Avalanche (L'Avalanche) is a solo piano work by the romantic-era composer Stephen Heller (1813-1888). Hungarian by birth, he moved to Paris in 1838, where he made the acquaintance of many composers of the time, among them Berlioz, Chopin, and Liszt. Surprisingly enough, in the area of sheer mastery of the instrument, he was considered to be superior to even the likes of Felix Mendelssohn.
His reputation as pianist and composer was largely made on his use of melody and poetry, something enthusiastically received in the budding romanticism of music at the time. A large portion of his compositional activity consisted of studies (études), a number of which (Avalanche among them) remain popular for student use to this day. Not that these are necessarily simple or elementary pieces of uniform character; they range from variations to character pieces, fantasies, and even opera transcription. This isn't surprising when one looks over the works of this man and sees everything from German Lieder to tone-poems with tantalizing titles that hint at what we would call "tone poems" in the romantic genre.

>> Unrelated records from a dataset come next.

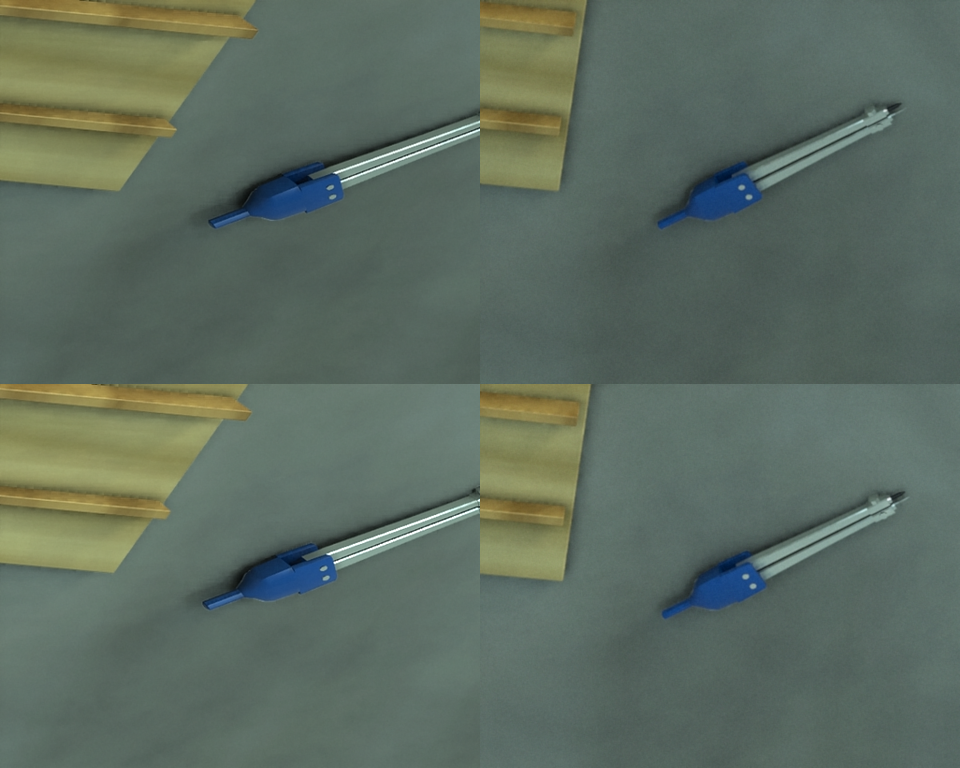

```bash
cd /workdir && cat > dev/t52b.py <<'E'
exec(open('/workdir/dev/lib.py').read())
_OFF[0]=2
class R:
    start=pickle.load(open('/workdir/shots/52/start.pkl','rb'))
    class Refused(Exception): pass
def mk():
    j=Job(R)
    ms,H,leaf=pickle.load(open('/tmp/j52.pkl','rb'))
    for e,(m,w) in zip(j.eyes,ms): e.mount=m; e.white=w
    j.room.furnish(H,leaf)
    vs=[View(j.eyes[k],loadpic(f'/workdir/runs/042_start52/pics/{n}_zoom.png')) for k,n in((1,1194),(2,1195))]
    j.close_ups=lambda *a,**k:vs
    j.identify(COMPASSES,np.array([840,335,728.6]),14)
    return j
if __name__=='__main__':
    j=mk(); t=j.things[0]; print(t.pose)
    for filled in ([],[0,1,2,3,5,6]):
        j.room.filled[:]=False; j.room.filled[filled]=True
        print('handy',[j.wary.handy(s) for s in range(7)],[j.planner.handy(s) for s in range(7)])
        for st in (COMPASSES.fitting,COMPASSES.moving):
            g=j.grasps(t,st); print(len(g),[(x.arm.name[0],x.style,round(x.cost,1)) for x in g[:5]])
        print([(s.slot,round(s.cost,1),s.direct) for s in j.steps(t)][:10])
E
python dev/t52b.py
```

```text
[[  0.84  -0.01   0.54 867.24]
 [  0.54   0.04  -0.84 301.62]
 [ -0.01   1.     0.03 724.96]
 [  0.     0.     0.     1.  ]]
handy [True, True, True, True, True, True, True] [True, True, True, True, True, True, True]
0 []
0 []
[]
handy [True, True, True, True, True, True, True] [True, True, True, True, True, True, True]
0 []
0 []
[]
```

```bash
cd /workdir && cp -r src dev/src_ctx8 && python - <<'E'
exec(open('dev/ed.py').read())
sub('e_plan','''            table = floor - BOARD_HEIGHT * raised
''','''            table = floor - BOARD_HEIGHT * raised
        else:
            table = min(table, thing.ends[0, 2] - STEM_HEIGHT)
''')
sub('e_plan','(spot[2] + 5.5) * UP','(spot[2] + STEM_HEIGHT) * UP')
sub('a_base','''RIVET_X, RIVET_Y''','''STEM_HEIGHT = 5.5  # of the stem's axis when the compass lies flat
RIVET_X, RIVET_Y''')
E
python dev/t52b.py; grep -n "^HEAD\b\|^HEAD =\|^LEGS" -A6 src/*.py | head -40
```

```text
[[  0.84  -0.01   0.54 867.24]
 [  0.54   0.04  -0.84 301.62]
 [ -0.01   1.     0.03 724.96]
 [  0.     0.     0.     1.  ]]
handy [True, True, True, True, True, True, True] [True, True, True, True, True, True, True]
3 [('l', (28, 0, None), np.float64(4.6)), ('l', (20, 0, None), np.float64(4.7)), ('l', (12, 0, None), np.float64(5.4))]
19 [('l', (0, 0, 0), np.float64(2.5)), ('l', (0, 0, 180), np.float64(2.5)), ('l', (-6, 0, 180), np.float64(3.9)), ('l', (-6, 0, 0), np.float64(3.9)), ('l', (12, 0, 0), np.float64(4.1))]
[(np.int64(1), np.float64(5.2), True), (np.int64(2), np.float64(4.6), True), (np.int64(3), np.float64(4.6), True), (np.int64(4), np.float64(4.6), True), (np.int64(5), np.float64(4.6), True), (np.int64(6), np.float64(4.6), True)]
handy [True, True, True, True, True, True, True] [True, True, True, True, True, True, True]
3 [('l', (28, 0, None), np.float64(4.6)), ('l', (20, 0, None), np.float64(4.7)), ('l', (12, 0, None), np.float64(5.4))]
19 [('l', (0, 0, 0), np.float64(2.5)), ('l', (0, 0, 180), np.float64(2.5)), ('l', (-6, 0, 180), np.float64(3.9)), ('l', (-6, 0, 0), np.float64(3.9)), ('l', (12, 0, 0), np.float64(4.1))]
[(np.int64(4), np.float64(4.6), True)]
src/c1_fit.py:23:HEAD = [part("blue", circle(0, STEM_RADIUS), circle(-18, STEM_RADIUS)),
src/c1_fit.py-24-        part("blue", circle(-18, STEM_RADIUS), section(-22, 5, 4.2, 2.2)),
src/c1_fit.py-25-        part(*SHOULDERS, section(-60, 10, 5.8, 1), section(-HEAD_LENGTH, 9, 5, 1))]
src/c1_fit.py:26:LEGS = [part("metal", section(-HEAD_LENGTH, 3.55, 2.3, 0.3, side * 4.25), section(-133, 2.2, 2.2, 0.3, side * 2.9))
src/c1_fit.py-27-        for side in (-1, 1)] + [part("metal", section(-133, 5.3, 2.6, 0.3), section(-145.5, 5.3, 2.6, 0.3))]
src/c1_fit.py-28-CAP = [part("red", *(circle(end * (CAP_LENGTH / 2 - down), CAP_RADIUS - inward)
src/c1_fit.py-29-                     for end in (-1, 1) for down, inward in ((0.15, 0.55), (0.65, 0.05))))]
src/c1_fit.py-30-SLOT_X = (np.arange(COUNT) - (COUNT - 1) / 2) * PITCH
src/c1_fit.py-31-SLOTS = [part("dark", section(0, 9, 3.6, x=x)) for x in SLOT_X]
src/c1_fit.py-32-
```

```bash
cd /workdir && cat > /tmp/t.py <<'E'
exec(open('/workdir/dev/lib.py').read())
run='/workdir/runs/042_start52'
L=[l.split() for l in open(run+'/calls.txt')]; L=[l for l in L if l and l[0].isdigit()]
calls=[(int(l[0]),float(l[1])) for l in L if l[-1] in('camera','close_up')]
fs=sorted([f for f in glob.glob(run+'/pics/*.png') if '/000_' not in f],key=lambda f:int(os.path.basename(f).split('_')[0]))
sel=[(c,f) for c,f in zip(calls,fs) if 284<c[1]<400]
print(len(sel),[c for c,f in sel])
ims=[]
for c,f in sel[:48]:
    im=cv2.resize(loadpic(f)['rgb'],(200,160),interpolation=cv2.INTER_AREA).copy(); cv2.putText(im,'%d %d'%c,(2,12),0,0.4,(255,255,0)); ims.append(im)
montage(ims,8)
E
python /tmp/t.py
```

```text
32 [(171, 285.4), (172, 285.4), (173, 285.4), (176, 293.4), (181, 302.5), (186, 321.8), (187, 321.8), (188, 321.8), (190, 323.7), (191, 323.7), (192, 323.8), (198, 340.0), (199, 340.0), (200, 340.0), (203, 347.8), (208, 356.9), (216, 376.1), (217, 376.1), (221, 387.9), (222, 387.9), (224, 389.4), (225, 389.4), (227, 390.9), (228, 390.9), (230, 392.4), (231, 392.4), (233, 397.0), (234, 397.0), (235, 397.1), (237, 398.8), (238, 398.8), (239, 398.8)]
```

L’Avalanche, perhaps the most widely-known of these pieces, is a colorful, rhythmic depiction of cascading snow in rapid descent down a mountain. As you play these descending passages, think of both the lightness of the snow as it comes down—and the power it can harness when it's propelled by gravity and unimpeded by any obstacles. The piece shouldn't be rushed, but should contain unmistakable energy and crisp rhythms to do the picture of an Avalanche justice via the keyboard.